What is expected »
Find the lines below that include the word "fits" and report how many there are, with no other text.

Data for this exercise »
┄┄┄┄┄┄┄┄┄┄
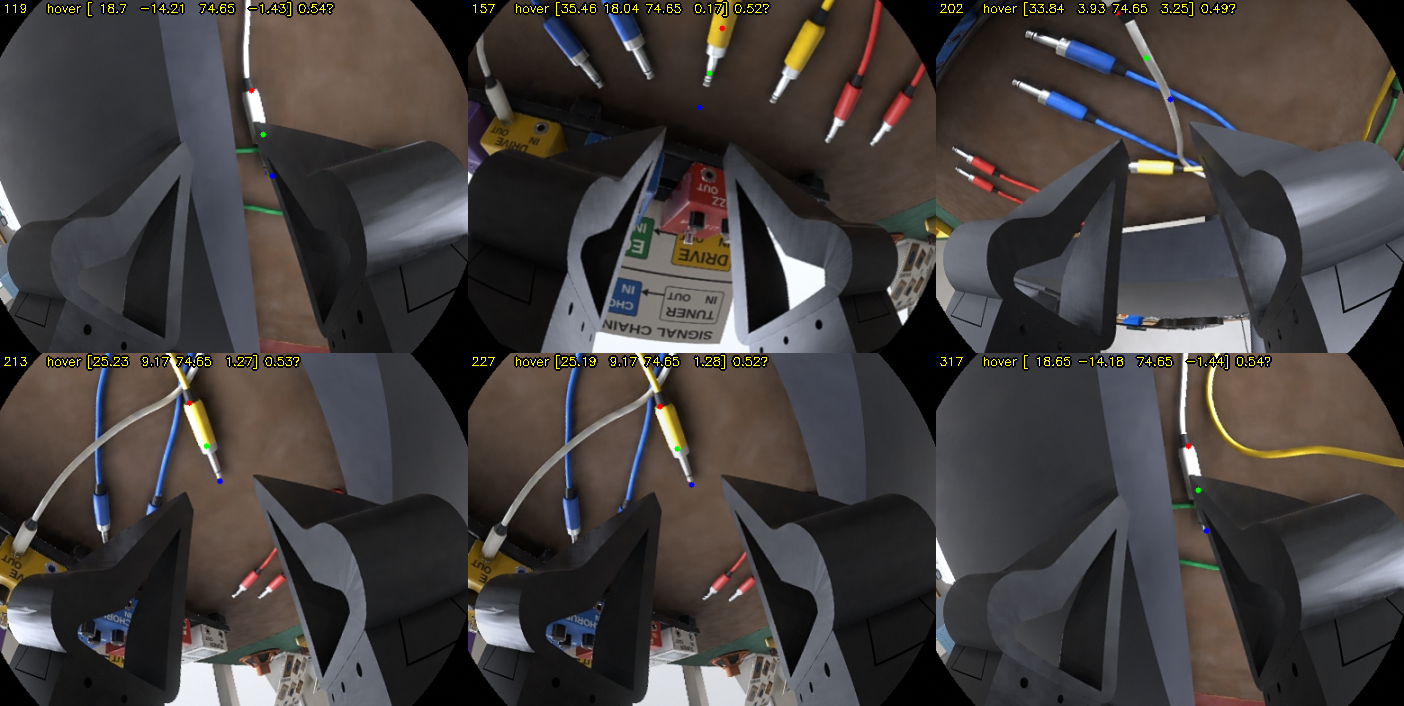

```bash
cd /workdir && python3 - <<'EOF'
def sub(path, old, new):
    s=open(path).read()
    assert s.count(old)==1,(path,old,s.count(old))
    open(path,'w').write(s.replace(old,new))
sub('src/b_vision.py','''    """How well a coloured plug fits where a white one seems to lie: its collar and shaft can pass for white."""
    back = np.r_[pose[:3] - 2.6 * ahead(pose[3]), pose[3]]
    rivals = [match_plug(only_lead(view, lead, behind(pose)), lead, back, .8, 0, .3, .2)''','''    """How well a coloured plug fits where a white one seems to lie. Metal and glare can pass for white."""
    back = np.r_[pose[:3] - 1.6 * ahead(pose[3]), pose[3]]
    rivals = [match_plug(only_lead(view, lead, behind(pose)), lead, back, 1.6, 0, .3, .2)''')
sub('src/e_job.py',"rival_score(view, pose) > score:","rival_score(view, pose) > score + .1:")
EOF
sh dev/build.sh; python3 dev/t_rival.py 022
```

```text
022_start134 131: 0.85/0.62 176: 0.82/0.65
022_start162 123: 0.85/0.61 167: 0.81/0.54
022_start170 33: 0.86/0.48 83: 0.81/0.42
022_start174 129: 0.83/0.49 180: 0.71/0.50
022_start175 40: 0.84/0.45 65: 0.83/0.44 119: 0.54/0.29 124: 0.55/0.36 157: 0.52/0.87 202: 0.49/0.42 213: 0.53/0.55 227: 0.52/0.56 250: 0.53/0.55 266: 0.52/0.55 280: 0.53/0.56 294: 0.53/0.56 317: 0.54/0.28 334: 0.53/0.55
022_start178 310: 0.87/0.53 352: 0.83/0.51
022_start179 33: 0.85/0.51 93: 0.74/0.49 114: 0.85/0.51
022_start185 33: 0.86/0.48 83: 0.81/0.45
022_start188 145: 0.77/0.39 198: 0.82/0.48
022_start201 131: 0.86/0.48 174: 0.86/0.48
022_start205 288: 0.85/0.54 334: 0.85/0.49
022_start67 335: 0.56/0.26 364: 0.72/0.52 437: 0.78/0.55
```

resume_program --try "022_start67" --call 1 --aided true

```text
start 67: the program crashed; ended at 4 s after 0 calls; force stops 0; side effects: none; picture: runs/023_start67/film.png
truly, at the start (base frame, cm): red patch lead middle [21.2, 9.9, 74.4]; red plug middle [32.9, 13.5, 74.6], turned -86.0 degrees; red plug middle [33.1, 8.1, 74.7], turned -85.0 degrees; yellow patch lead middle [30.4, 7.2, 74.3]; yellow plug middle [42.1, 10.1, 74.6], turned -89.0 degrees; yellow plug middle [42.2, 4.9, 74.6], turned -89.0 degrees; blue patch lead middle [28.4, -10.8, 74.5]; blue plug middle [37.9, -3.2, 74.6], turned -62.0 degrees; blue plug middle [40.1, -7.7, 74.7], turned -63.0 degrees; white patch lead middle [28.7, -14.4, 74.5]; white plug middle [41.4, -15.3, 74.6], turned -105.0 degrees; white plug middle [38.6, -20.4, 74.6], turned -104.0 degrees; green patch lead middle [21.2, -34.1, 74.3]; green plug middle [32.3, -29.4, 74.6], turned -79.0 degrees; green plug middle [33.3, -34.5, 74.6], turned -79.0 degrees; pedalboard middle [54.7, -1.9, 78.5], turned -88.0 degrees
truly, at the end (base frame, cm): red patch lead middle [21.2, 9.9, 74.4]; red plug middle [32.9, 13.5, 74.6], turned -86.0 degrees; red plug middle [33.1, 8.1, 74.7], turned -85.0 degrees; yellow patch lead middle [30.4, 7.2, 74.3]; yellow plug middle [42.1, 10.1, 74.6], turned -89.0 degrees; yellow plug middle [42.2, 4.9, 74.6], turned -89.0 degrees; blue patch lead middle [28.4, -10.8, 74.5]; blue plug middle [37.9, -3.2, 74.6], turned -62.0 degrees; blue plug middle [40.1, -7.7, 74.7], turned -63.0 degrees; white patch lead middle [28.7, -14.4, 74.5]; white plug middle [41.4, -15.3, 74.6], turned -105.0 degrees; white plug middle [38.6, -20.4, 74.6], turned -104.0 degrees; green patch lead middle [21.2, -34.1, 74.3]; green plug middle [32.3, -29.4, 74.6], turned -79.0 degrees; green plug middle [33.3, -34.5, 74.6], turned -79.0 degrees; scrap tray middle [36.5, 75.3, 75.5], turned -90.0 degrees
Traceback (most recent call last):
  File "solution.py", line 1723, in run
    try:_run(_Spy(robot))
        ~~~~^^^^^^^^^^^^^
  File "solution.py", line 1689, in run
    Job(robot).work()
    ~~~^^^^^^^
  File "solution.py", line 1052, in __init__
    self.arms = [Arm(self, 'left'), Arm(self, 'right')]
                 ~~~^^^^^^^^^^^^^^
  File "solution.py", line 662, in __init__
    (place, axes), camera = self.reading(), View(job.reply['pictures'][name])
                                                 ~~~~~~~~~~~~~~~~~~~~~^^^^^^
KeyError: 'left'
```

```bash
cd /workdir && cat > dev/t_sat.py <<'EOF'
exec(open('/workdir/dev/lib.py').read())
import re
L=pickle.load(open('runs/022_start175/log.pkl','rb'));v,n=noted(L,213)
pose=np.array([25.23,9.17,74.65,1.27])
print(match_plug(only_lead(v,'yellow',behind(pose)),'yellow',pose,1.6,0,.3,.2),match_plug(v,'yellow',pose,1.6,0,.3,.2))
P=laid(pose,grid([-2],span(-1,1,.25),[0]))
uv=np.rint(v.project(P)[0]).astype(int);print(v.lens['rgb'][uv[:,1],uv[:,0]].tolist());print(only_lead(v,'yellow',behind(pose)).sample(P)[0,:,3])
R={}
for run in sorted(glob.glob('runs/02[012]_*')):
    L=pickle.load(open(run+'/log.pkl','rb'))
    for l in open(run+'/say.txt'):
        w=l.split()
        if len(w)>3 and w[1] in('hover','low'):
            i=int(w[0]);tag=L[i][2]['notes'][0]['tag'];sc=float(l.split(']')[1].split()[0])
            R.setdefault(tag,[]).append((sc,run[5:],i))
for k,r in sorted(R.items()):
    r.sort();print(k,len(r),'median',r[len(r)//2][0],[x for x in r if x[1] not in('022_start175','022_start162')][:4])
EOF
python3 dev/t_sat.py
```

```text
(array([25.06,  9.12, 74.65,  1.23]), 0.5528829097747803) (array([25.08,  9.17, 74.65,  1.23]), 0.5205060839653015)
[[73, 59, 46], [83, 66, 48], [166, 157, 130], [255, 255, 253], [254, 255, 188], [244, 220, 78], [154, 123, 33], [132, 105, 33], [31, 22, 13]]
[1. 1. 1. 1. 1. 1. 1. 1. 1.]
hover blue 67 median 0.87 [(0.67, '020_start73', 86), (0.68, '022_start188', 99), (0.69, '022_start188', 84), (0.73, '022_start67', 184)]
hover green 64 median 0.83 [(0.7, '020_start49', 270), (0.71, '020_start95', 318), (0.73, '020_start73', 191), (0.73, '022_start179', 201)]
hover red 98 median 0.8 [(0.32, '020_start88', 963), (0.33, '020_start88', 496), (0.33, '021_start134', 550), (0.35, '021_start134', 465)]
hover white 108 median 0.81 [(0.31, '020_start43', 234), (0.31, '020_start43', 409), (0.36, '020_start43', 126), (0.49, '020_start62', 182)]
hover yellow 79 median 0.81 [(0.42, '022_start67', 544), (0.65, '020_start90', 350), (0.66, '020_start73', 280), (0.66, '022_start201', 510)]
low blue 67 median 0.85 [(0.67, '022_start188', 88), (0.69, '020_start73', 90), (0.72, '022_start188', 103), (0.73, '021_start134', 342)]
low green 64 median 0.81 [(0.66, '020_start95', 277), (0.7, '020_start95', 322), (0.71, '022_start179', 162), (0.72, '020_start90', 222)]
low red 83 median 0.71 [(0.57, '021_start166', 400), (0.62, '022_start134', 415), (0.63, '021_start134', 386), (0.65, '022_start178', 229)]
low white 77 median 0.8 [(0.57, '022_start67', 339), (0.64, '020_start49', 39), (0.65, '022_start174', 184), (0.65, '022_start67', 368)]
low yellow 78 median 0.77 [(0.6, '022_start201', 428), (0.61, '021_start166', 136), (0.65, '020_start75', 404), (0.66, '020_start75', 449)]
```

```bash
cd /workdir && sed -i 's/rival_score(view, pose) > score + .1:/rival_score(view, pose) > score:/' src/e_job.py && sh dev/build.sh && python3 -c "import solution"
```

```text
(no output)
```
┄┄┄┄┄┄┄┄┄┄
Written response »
2